The director knows this world well: a grandmother and cousin both worked as prostitutes, and she tackled the subject already in her 2016 film Sex Doll.

Her new film stands in deliberate contrast to previous tellings, especially the erotic film of the same name from 1977, by Emmanuelle director Just Jaeckin. 

“I think our era is much more ready for the reality and to put an end to the stereotypes of those years,” said Verheyde.

The sex in her film is deliberately unerotic: “This isn’t love, they are working!”

Grudet’s success did not last: she was twice convicted and imprisoned, first for tax evasion and then for a short-lived attempt to restart her prostitution racket in the 1990s. 

She lived out her days in relative modesty in a small apartment on the south coast, estranged from her daughter, dying alone in 2015 at the age of 92. 

But in her heyday, the mythology of Madame Claude was about more than sex, in which she herself claimed to have little interest. 

Sex was a tool: a route into high society and to freedom in a man’s world. “There are two things that people will always pay for:  food and sex.

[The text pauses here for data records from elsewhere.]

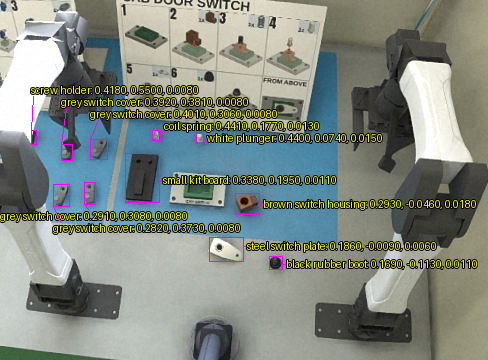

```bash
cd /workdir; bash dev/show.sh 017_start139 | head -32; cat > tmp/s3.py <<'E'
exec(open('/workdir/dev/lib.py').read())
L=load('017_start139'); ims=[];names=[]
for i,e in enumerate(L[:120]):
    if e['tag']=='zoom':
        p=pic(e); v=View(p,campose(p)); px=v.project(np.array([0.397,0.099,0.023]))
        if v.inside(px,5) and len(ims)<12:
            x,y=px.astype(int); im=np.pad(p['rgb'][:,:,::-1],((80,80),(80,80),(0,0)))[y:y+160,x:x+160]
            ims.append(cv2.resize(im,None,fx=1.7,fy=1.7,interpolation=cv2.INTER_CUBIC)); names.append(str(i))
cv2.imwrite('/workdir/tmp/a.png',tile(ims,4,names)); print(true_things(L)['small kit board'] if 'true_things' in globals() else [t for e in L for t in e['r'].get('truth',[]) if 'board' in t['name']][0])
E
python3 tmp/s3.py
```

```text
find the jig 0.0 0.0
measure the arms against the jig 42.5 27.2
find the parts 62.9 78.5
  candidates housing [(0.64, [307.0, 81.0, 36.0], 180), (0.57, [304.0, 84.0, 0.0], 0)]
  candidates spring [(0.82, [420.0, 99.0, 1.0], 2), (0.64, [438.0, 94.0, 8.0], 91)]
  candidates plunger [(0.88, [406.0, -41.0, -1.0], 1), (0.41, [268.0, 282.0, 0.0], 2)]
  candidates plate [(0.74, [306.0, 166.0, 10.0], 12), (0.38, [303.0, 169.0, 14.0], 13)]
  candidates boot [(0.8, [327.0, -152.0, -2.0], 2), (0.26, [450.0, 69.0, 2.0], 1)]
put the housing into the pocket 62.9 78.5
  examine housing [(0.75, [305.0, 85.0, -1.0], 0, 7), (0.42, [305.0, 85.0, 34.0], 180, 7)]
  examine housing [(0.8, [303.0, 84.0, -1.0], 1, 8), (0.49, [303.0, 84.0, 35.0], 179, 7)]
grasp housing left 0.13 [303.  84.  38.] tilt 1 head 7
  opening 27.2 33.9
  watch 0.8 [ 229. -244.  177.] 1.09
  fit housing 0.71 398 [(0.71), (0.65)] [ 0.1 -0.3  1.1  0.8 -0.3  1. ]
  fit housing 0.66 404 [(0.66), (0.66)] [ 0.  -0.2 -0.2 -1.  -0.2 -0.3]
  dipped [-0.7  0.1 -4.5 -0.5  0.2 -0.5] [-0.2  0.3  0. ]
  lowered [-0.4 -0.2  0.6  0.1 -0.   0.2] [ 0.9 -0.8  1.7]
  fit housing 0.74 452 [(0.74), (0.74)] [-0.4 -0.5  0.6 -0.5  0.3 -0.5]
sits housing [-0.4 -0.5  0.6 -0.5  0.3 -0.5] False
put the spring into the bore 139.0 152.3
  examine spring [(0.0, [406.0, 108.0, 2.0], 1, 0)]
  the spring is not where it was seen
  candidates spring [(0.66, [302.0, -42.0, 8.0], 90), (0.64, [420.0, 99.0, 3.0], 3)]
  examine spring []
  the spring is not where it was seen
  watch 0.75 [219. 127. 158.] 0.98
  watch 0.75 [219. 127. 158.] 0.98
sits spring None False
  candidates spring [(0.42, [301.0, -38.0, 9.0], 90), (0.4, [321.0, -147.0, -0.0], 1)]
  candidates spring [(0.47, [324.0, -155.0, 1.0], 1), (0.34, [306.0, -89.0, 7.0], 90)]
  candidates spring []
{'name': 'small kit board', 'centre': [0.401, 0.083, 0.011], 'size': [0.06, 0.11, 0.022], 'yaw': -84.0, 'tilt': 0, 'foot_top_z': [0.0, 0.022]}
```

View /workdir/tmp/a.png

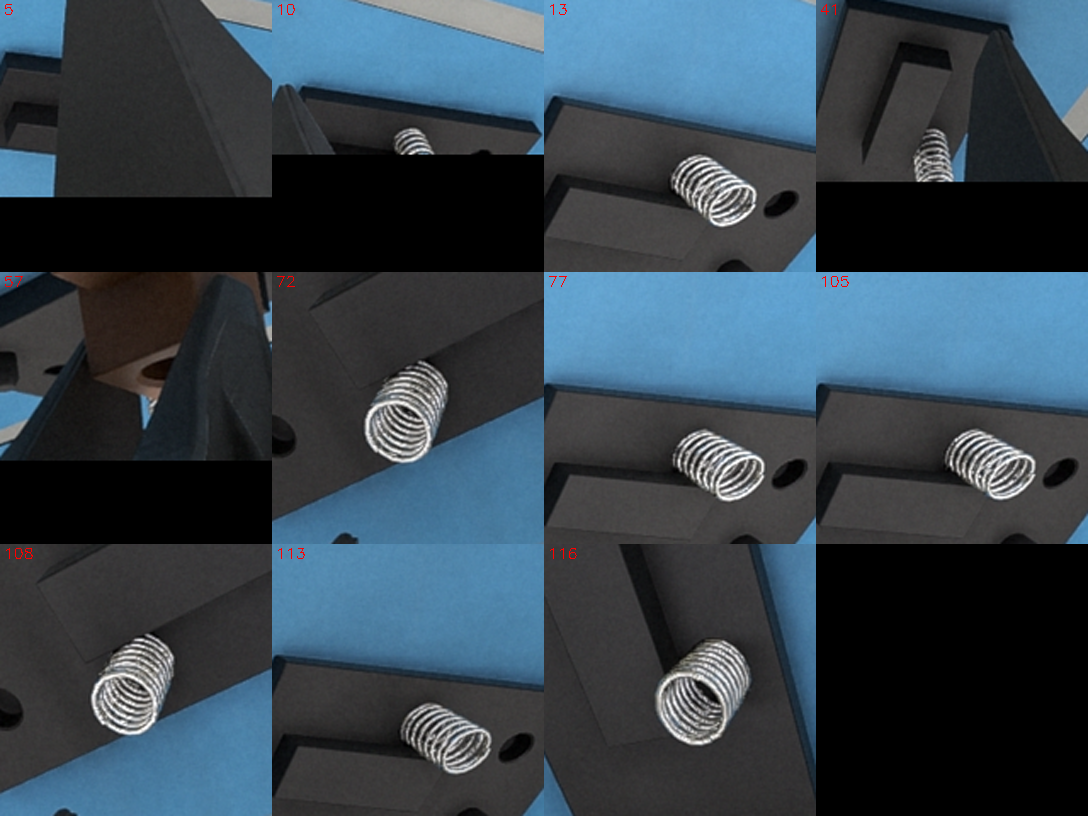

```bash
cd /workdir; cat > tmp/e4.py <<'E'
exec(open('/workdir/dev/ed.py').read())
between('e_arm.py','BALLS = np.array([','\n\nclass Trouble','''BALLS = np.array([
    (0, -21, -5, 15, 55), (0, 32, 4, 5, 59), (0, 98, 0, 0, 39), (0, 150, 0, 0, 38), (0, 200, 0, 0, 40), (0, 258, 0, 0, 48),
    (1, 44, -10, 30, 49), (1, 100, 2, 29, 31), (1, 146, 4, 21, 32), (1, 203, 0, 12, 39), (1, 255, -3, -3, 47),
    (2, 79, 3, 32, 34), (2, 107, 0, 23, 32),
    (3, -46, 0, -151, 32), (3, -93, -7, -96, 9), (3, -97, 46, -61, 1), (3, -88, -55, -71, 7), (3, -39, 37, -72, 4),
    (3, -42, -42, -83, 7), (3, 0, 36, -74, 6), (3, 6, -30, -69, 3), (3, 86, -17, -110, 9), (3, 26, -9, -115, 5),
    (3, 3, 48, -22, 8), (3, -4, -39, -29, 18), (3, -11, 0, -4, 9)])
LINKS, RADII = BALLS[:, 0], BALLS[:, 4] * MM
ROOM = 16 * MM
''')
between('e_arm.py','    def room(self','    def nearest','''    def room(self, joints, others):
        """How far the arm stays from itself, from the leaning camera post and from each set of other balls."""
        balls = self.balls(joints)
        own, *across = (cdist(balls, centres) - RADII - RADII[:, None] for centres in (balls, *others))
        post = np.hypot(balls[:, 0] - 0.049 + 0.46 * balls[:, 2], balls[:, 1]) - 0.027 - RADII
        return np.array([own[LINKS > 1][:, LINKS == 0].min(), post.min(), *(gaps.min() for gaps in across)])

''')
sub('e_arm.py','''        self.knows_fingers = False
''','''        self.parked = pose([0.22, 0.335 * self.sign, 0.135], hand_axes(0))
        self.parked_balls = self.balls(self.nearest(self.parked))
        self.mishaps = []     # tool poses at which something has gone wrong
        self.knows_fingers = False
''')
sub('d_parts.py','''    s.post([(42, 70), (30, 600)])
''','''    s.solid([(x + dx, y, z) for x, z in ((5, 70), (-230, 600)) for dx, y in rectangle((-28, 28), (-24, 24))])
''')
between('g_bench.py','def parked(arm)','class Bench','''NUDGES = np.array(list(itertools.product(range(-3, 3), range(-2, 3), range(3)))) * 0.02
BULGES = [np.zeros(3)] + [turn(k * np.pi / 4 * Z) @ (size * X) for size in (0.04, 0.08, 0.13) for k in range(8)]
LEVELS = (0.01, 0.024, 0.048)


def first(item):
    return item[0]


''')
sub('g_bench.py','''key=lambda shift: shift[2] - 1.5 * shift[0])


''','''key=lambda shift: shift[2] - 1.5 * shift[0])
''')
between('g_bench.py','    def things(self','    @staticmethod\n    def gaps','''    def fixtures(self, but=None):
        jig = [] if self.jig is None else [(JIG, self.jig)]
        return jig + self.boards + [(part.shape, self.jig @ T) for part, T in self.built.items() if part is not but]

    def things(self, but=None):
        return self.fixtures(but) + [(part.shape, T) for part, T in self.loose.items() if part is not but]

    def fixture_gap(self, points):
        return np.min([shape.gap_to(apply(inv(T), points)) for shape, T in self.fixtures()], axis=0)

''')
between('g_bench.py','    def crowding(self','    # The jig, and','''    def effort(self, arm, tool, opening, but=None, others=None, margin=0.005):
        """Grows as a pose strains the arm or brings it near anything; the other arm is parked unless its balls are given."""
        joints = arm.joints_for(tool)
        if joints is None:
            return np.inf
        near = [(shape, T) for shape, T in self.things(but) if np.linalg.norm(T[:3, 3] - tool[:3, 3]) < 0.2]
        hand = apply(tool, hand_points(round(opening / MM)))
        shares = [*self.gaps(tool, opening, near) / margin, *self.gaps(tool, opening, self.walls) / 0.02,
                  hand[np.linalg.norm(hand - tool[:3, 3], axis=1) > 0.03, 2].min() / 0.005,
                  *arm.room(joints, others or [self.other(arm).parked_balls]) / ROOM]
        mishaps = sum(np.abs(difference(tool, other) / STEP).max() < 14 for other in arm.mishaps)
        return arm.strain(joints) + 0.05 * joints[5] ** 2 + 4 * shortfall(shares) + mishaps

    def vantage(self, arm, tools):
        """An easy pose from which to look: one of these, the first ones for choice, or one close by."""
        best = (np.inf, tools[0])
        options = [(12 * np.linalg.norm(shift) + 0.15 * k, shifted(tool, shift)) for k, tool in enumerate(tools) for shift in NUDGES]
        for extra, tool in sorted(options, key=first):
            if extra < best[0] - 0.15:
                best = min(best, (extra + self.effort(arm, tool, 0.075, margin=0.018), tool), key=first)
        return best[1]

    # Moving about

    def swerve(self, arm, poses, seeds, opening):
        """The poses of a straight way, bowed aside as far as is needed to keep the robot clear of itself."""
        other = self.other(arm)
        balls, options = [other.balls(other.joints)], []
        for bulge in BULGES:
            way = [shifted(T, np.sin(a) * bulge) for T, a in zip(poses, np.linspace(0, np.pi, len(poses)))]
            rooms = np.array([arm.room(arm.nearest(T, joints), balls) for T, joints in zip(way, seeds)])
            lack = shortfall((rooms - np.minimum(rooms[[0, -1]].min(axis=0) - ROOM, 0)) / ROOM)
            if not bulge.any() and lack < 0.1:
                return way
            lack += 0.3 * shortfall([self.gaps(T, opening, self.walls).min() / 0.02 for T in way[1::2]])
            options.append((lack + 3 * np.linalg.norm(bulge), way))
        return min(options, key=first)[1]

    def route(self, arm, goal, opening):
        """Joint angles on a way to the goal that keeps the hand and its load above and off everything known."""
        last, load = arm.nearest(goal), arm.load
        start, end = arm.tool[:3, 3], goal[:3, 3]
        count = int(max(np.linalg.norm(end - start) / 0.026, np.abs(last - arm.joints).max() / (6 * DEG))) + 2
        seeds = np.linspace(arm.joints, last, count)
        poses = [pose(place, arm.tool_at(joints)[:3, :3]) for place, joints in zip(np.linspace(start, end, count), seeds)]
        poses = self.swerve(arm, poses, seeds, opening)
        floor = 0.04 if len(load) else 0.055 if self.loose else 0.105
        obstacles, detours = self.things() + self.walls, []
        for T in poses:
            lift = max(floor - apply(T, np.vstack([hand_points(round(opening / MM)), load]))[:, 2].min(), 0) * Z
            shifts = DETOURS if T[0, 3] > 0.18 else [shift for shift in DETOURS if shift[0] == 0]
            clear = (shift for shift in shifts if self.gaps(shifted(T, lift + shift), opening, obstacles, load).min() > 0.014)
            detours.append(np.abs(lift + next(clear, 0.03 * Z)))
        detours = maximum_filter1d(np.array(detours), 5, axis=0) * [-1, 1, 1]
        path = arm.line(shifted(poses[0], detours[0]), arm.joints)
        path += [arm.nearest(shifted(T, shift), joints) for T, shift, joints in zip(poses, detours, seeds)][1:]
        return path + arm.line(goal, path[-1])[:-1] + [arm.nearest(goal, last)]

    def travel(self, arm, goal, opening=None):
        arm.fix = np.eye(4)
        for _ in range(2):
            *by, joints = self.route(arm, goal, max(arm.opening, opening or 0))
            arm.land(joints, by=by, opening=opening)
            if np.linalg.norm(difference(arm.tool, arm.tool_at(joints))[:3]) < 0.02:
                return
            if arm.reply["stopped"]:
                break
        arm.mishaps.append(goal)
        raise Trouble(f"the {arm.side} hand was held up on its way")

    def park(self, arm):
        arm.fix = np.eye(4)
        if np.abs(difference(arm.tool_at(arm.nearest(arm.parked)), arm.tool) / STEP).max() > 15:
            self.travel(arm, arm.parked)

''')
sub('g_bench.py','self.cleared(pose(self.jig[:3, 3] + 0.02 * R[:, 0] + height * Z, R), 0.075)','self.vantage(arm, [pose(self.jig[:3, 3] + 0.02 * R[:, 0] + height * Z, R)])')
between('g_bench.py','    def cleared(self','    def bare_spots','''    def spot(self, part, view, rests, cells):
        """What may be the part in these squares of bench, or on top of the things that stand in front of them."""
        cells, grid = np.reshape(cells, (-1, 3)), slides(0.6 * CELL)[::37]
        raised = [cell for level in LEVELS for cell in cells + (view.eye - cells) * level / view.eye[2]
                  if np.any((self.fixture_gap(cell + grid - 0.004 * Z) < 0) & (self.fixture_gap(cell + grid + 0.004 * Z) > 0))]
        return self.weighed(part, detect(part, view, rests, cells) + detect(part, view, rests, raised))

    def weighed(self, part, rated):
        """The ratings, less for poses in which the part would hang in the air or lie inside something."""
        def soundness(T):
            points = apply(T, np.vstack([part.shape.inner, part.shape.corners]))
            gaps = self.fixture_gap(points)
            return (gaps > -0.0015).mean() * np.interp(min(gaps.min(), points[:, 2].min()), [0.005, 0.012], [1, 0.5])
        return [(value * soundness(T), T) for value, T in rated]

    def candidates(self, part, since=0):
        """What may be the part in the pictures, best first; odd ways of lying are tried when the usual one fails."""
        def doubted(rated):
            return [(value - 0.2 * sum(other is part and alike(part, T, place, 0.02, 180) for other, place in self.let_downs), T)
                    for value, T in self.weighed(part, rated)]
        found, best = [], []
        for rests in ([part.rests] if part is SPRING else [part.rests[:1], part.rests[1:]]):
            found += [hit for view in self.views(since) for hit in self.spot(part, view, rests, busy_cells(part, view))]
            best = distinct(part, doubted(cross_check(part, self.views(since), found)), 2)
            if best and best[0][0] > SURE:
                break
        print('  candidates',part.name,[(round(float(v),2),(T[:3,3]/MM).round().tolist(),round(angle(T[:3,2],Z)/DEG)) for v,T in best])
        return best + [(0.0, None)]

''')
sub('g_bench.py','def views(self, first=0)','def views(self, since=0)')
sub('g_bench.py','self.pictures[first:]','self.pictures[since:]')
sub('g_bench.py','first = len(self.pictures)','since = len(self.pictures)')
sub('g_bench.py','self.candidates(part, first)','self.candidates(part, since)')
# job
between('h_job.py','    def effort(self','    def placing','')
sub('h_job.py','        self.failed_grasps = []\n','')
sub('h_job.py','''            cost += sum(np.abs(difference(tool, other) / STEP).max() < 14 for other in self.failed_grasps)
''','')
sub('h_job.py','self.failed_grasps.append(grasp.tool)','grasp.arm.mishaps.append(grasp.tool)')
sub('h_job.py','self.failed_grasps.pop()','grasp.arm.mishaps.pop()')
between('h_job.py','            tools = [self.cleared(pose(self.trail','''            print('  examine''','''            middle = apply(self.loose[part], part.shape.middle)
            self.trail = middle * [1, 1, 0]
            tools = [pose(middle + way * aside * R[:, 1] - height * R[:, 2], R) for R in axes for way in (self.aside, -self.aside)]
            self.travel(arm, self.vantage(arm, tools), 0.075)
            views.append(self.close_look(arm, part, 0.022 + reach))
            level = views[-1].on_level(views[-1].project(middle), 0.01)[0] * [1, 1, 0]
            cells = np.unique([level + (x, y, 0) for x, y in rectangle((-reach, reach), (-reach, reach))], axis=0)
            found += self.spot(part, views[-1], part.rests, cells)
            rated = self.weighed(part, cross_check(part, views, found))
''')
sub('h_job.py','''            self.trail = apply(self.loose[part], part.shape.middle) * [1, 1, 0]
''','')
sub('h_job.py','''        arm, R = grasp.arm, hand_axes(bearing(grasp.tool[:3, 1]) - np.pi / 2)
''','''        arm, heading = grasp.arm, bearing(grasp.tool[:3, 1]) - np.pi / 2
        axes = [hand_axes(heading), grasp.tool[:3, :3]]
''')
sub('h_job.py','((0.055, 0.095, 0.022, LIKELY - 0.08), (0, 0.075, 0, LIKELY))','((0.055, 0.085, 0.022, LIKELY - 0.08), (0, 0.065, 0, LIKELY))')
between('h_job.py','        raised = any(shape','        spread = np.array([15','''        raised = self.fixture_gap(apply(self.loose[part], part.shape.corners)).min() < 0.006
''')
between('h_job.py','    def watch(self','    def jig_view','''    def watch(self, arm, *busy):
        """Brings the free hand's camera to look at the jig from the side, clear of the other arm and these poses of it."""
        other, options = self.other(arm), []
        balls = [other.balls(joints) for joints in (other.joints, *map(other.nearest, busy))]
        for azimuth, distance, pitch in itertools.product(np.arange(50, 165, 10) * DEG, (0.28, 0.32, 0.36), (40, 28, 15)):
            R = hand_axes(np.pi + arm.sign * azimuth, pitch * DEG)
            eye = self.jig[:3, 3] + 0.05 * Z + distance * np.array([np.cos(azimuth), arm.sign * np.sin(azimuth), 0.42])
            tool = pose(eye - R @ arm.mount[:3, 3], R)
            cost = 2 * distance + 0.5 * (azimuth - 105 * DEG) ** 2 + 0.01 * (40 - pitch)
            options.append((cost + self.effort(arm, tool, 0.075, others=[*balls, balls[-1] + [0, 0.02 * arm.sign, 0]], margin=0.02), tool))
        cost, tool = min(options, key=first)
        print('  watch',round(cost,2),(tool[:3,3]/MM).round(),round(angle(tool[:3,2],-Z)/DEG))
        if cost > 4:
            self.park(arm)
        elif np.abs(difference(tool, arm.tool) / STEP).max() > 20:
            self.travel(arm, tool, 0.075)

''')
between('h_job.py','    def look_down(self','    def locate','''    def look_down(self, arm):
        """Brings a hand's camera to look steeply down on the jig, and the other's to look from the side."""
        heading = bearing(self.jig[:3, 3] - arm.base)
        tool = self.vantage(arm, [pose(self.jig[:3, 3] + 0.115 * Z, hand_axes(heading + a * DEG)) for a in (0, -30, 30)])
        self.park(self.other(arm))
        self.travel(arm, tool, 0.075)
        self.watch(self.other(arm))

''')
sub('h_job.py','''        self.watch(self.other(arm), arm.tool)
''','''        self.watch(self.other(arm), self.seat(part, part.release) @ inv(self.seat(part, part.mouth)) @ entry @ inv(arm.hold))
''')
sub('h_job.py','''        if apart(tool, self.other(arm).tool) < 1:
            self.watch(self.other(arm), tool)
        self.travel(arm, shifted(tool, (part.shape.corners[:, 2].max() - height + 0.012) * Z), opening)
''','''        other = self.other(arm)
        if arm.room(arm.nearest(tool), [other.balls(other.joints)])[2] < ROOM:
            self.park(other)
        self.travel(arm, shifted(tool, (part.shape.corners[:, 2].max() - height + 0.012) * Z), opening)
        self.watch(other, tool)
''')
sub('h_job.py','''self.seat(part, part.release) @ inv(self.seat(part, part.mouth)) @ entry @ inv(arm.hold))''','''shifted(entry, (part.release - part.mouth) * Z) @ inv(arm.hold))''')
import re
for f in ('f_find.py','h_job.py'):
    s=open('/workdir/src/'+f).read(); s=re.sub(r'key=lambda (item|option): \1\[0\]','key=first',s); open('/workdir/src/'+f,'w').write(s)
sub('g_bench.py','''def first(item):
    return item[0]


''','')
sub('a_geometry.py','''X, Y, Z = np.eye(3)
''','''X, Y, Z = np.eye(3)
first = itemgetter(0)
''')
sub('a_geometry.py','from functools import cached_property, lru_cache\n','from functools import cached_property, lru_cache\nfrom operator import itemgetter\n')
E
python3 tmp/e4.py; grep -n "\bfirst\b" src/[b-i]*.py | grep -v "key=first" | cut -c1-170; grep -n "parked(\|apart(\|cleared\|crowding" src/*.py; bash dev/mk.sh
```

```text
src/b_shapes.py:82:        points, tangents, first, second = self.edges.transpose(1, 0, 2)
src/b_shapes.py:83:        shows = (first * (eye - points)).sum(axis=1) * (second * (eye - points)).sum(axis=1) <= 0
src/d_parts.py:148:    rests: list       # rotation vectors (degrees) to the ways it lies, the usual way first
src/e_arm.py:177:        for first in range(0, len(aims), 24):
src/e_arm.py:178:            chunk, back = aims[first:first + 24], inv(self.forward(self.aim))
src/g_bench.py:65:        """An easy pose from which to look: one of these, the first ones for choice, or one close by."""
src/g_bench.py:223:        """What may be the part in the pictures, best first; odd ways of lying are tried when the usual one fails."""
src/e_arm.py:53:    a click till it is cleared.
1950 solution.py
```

I wasn’t any good at cooking,” she famously said.

“For my own mother, who came from a working-class background and moved to Paris, Madame Claude was a role-model,” said Verheyde. 

“I found that delusional, but actually, for a woman of her generation and her class, there were few successful female role-models with which to identify,” she said. 

‘Hate, rage’

The part is played by Karole Rocher, known for hard-edged roles, particularly as a detective in hit show Braquo

“Female gangster roles are still pretty rare,” said Rocher. “It’s interesting to play, for once, a female character that has this hate, this rage that we normally associate with men. A role that is so bitter, so unsympathetic, without being sexualised — I love it.”

As for Netflix, it will hope the film can build on the recent spell of success by shows such as Call My Agent, The Bureau and Baron Noir that have brought inevitable claims of a golden age for French TV.

The streaming platform had a major hit earlier this year with Lupin, the first time a French-language show had topped its chart worldwide.

Madame Claude, with its combination of sleaze, celebrity and gangsterism, seems well-placed for success — not least because it also serves as a commentary on the sexual politics of our time. 

The #MeToo movement “allows us to look back at the path we’ve taken, to remember things that we have a hard time imagining these days”, said Verheyde.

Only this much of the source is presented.